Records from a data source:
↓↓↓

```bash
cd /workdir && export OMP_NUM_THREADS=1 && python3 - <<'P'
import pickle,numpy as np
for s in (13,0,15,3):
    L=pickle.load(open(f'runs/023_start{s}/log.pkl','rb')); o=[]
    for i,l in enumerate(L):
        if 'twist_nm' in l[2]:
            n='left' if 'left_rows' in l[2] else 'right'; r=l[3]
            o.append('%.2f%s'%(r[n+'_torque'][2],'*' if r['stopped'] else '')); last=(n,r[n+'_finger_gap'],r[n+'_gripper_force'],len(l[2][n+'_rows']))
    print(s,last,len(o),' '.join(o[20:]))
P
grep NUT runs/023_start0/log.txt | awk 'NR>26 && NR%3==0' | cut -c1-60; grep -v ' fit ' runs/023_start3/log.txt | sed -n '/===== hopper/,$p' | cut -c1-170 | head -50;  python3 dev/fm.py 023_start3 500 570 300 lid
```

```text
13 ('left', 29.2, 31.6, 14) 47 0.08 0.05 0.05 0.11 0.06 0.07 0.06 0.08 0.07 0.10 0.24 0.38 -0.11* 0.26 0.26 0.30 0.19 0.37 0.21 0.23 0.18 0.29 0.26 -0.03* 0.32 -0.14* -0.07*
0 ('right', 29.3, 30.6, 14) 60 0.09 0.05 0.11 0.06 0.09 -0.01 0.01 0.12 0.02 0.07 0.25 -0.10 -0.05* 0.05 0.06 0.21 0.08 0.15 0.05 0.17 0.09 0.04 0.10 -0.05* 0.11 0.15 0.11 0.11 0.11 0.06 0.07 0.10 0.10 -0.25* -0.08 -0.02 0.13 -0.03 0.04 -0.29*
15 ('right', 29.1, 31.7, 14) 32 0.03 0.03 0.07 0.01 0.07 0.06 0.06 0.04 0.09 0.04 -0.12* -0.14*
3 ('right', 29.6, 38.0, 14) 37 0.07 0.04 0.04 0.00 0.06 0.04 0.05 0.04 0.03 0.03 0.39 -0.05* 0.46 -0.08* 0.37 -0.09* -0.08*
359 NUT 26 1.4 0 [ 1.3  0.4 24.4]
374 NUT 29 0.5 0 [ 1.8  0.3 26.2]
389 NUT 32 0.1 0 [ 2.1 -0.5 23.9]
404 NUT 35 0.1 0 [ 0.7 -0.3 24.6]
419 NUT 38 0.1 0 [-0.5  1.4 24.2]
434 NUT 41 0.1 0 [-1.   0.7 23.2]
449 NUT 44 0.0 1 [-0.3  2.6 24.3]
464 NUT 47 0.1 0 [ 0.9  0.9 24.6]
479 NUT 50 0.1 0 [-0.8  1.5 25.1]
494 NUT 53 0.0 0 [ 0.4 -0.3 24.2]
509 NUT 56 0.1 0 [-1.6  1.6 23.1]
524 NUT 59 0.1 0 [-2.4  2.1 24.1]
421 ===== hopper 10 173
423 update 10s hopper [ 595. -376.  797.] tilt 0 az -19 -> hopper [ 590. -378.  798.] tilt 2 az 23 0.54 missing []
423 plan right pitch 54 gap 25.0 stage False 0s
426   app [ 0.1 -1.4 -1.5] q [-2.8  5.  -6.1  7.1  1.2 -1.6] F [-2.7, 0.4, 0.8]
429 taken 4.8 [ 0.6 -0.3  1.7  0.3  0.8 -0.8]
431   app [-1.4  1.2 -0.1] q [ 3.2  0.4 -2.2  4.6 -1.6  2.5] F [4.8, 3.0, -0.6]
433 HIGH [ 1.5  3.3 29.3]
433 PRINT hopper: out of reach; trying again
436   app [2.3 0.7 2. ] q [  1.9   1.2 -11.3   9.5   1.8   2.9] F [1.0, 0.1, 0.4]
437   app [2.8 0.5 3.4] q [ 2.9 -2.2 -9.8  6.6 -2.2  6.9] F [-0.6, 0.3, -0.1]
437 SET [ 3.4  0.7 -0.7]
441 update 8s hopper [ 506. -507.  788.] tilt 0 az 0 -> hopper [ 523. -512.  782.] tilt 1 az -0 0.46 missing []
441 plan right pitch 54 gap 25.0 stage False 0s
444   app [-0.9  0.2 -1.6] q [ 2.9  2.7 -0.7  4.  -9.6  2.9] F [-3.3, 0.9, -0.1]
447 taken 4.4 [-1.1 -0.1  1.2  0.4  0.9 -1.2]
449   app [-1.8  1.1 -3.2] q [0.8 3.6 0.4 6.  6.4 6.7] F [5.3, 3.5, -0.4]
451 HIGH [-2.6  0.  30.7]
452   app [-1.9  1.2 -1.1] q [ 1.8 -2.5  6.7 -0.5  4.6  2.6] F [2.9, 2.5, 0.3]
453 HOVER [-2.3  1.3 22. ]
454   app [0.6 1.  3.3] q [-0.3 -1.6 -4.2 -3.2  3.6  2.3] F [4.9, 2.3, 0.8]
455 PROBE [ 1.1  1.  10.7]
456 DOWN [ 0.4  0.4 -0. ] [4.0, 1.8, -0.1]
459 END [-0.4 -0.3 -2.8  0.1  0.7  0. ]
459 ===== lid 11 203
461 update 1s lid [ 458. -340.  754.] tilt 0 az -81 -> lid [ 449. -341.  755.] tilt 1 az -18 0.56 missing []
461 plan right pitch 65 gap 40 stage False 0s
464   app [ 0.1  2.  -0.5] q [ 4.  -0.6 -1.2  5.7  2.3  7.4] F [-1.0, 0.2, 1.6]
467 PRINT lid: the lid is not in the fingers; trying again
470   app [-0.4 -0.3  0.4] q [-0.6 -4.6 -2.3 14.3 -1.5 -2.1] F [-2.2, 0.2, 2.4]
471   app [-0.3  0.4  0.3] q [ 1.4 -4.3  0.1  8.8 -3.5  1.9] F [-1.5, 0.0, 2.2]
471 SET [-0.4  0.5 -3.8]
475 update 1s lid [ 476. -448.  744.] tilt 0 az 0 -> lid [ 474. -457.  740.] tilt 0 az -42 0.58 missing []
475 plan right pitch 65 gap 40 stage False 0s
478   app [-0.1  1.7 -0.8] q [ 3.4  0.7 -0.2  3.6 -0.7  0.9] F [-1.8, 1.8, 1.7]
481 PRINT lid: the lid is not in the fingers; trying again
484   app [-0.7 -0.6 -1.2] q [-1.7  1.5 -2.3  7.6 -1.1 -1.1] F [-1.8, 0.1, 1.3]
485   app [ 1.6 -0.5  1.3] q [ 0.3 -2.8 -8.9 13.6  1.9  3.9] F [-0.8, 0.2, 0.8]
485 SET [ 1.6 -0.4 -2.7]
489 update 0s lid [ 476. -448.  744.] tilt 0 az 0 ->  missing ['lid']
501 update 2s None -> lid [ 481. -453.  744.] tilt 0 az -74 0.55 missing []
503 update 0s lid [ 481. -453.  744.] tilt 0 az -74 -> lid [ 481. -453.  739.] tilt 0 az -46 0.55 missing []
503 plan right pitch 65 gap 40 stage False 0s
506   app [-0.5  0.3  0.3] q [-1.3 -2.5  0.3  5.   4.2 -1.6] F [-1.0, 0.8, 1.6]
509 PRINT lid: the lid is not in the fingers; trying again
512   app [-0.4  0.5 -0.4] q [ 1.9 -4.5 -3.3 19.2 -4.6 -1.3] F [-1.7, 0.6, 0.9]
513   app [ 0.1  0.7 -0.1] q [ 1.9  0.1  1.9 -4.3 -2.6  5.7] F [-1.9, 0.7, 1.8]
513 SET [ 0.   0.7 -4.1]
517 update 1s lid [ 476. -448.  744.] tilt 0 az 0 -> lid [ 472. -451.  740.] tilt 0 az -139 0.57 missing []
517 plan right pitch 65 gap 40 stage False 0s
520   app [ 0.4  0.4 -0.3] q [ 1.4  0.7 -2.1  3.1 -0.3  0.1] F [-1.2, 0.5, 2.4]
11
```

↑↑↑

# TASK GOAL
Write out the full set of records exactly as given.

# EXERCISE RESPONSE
```bash
cd /workdir && export OMP_NUM_THREADS=1 && python3 - <<'P'
import pickle,numpy as np
for s in (13,0,15,3):
    L=pickle.load(open(f'runs/023_start{s}/log.pkl','rb')); o=[]
    for i,l in enumerate(L):
        if 'twist_nm' in l[2]:
            n='left' if 'left_rows' in l[2] else 'right'; r=l[3]
            o.append('%.2f%s'%(r[n+'_torque'][2],'*' if r['stopped'] else '')); last=(n,r[n+'_finger_gap'],r[n+'_gripper_force'],len(l[2][n+'_rows']))
    print(s,last,len(o),' '.join(o[20:]))
P
grep NUT runs/023_start0/log.txt | awk 'NR>26 && NR%3==0' | cut -c1-60; grep -v ' fit ' runs/023_start3/log.txt | sed -n '/===== hopper/,$p' | cut -c1-170 | head -50;  python3 dev/fm.py 023_start3 500 570 300 lid
```

```text
13 ('left', 29.2, 31.6, 14) 47 0.08 0.05 0.05 0.11 0.06 0.07 0.06 0.08 0.07 0.10 0.24 0.38 -0.11* 0.26 0.26 0.30 0.19 0.37 0.21 0.23 0.18 0.29 0.26 -0.03* 0.32 -0.14* -0.07*
0 ('right', 29.3, 30.6, 14) 60 0.09 0.05 0.11 0.06 0.09 -0.01 0.01 0.12 0.02 0.07 0.25 -0.10 -0.05* 0.05 0.06 0.21 0.08 0.15 0.05 0.17 0.09 0.04 0.10 -0.05* 0.11 0.15 0.11 0.11 0.11 0.06 0.07 0.10 0.10 -0.25* -0.08 -0.02 0.13 -0.03 0.04 -0.29*
15 ('right', 29.1, 31.7, 14) 32 0.03 0.03 0.07 0.01 0.07 0.06 0.06 0.04 0.09 0.04 -0.12* -0.14*
3 ('right', 29.6, 38.0, 14) 37 0.07 0.04 0.04 0.00 0.06 0.04 0.05 0.04 0.03 0.03 0.39 -0.05* 0.46 -0.08* 0.37 -0.09* -0.08*
359 NUT 26 1.4 0 [ 1.3  0.4 24.4]
374 NUT 29 0.5 0 [ 1.8  0.3 26.2]
389 NUT 32 0.1 0 [ 2.1 -0.5 23.9]
404 NUT 35 0.1 0 [ 0.7 -0.3 24.6]
419 NUT 38 0.1 0 [-0.5  1.4 24.2]
434 NUT 41 0.1 0 [-1.   0.7 23.2]
449 NUT 44 0.0 1 [-0.3  2.6 24.3]
464 NUT 47 0.1 0 [ 0.9  0.9 24.6]
479 NUT 50 0.1 0 [-0.8  1.5 25.1]
494 NUT 53 0.0 0 [ 0.4 -0.3 24.2]
509 NUT 56 0.1 0 [-1.6  1.6 23.1]
524 NUT 59 0.1 0 [-2.4  2.1 24.1]
421 ===== hopper 10 173
423 update 10s hopper [ 595. -376.  797.] tilt 0 az -19 -> hopper [ 590. -378.  798.] tilt 2 az 23 0.54 missing []
423 plan right pitch 54 gap 25.0 stage False 0s
426   app [ 0.1 -1.4 -1.5] q [-2.8  5.  -6.1  7.1  1.2 -1.6] F [-2.7, 0.4, 0.8]
429 taken 4.8 [ 0.6 -0.3  1.7  0.3  0.8 -0.8]
431   app [-1.4  1.2 -0.1] q [ 3.2  0.4 -2.2  4.6 -1.6  2.5] F [4.8, 3.0, -0.6]
433 HIGH [ 1.5  3.3 29.3]
433 PRINT hopper: out of reach; trying again
436   app [2.3 0.7 2. ] q [  1.9   1.2 -11.3   9.5   1.8   2.9] F [1.0, 0.1, 0.4]
437   app [2.8 0.5 3.4] q [ 2.9 -2.2 -9.8  6.6 -2.2  6.9] F [-0.6, 0.3, -0.1]
437 SET [ 3.4  0.7 -0.7]
441 update 8s hopper [ 506. -507.  788.] tilt 0 az 0 -> hopper [ 523. -512.  782.] tilt 1 az -0 0.46 missing []
441 plan right pitch 54 gap 25.0 stage False 0s
444   app [-0.9  0.2 -1.6] q [ 2.9  2.7 -0.7  4.  -9.6  2.9] F [-3.3, 0.9, -0.1]
447 taken 4.4 [-1.1 -0.1  1.2  0.4  0.9 -1.2]
449   app [-1.8  1.1 -3.2] q [0.8 3.6 0.4 6.  6.4 6.7] F [5.3, 3.5, -0.4]
451 HIGH [-2.6  0.  30.7]
452   app [-1.9  1.2 -1.1] q [ 1.8 -2.5  6.7 -0.5  4.6  2.6] F [2.9, 2.5, 0.3]
453 HOVER [-2.3  1.3 22. ]
454   app [0.6 1.  3.3] q [-0.3 -1.6 -4.2 -3.2  3.6  2.3] F [4.9, 2.3, 0.8]
455 PROBE [ 1.1  1.  10.7]
456 DOWN [ 0.4  0.4 -0. ] [4.0, 1.8, -0.1]
459 END [-0.4 -0.3 -2.8  0.1  0.7  0. ]
459 ===== lid 11 203
461 update 1s lid [ 458. -340.  754.] tilt 0 az -81 -> lid [ 449. -341.  755.] tilt 1 az -18 0.56 missing []
461 plan right pitch 65 gap 40 stage False 0s
464   app [ 0.1  2.  -0.5] q [ 4.  -0.6 -1.2  5.7  2.3  7.4] F [-1.0, 0.2, 1.6]
467 PRINT lid: the lid is not in the fingers; trying again
470   app [-0.4 -0.3  0.4] q [-0.6 -4.6 -2.3 14.3 -1.5 -2.1] F [-2.2, 0.2, 2.4]
471   app [-0.3  0.4  0.3] q [ 1.4 -4.3  0.1  8.8 -3.5  1.9] F [-1.5, 0.0, 2.2]
471 SET [-0.4  0.5 -3.8]
475 update 1s lid [ 476. -448.  744.] tilt 0 az 0 -> lid [ 474. -457.  740.] tilt 0 az -42 0.58 missing []
475 plan right pitch 65 gap 40 stage False 0s
478   app [-0.1  1.7 -0.8] q [ 3.4  0.7 -0.2  3.6 -0.7  0.9] F [-1.8, 1.8, 1.7]
481 PRINT lid: the lid is not in the fingers; trying again
484   app [-0.7 -0.6 -1.2] q [-1.7  1.5 -2.3  7.6 -1.1 -1.1] F [-1.8, 0.1, 1.3]
485   app [ 1.6 -0.5  1.3] q [ 0.3 -2.8 -8.9 13.6  1.9  3.9] F [-0.8, 0.2, 0.8]
485 SET [ 1.6 -0.4 -2.7]
489 update 0s lid [ 476. -448.  744.] tilt 0 az 0 ->  missing ['lid']
501 update 2s None -> lid [ 481. -453.  744.] tilt 0 az -74 0.55 missing []
503 update 0s lid [ 481. -453.  744.] tilt 0 az -74 -> lid [ 481. -453.  739.] tilt 0 az -46 0.55 missing []
503 plan right pitch 65 gap 40 stage False 0s
506   app [-0.5  0.3  0.3] q [-1.3 -2.5  0.3  5.   4.2 -1.6] F [-1.0, 0.8, 1.6]
509 PRINT lid: the lid is not in the fingers; trying again
512   app [-0.4  0.5 -0.4] q [ 1.9 -4.5 -3.3 19.2 -4.6 -1.3] F [-1.7, 0.6, 0.9]
513   app [ 0.1  0.7 -0.1] q [ 1.9  0.1  1.9 -4.3 -2.6  5.7] F [-1.9, 0.7, 1.8]
513 SET [ 0.   0.7 -4.1]
517 update 1s lid [ 476. -448.  744.] tilt 0 az 0 -> lid [ 472. -451.  740.] tilt 0 az -139 0.57 missing []
517 plan right pitch 65 gap 40 stage False 0s
520   app [ 0.4  0.4 -0.3] q [ 1.4  0.7 -2.1  3.1 -0.3  0.1] F [-1.2, 0.5, 2.4]
11
```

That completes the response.